Thanks for your help !
That was more or less my conclusion, but it would indeed be useful to
clarify that 4.1 and 4.21. are mutually exclusive.
And I must admit that the # vs $ steps had escaped me :(
Best regards.
-- Guy
Le 01/04/2023 à 18:56, Diederik de Haas a écrit :
On Saturday, 1 April 2023 17:44:21 CEST Guy Durrieu wrote:
I am in trouble... I first did "Obtaining the kernel source", and at the
end I got a /root/linux-source-6.1/ directory.
Then I did "Rebuilding official Debian kernel packages" and
"Preparation", and then I got among others a
/root/linux-source-6.1/linux-6.1.20 the content of which is similar to
the parent one, and where I can find, by the way, a debian directory.
It seems strange to me, is it correct?
No, this is not correct. No worries though as this is a great way to
learn how
we can improve the documentation :-)
With "Preparation" I meant paragraph 4.2.1 and you don't need to
follow 4.1.
Also worth noting is that command prefixed by `#` should be done as
root, but
the commands prefixed by `$` should be done as (normal) user.
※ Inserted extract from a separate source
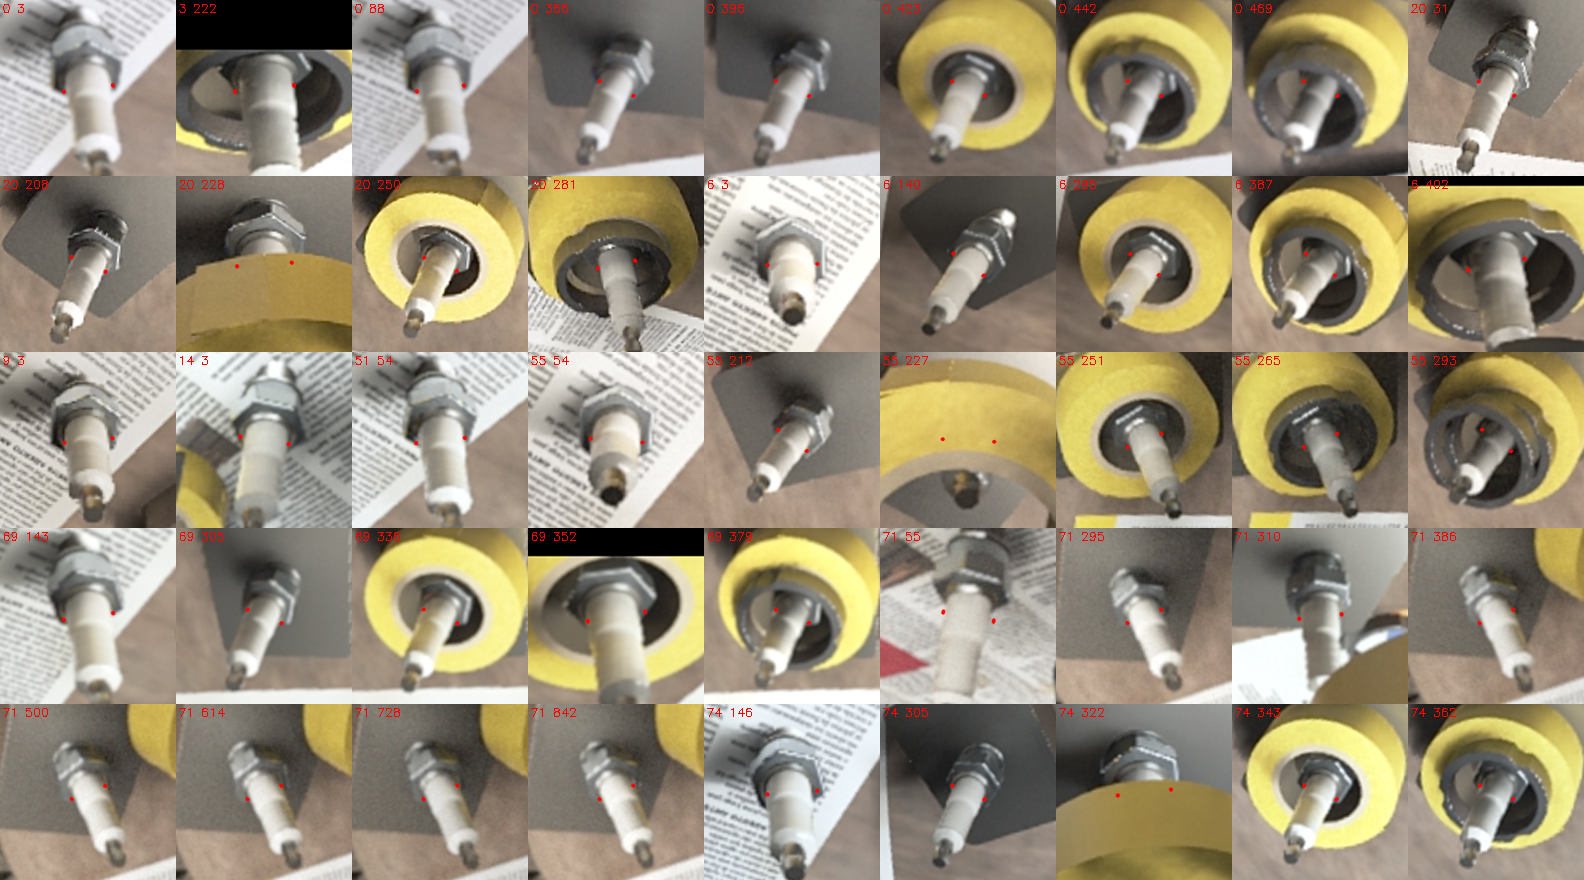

So this is what you need to do:
# apt-get install build-essential fakeroot
# apt-get build-dep linux
While we're 'root', do this too:
# apt-get install devscripts
And then (as user):
$ apt-get source linux
$ cd linux-6.1.20
If you then do ``ls -lh`` you will see a ``debian`` directory.
So now you can run this:
$ bash debian/bin/test-patches <path-to-the-patch-file>
And now it should build a patched kernel for you.
If it is correct, in what order to do the patches (debian patches and
the revert patch)?
When you look at the output of the ``apt-get source linux`` you'll see it
download the linux source code and (automatically) applies the debian
patches
which are always applied when building a debian kernel.
This is excluding the patch I send earlier, but that gets applied when
you run
the ``bash debian/bin/test-patches`` command.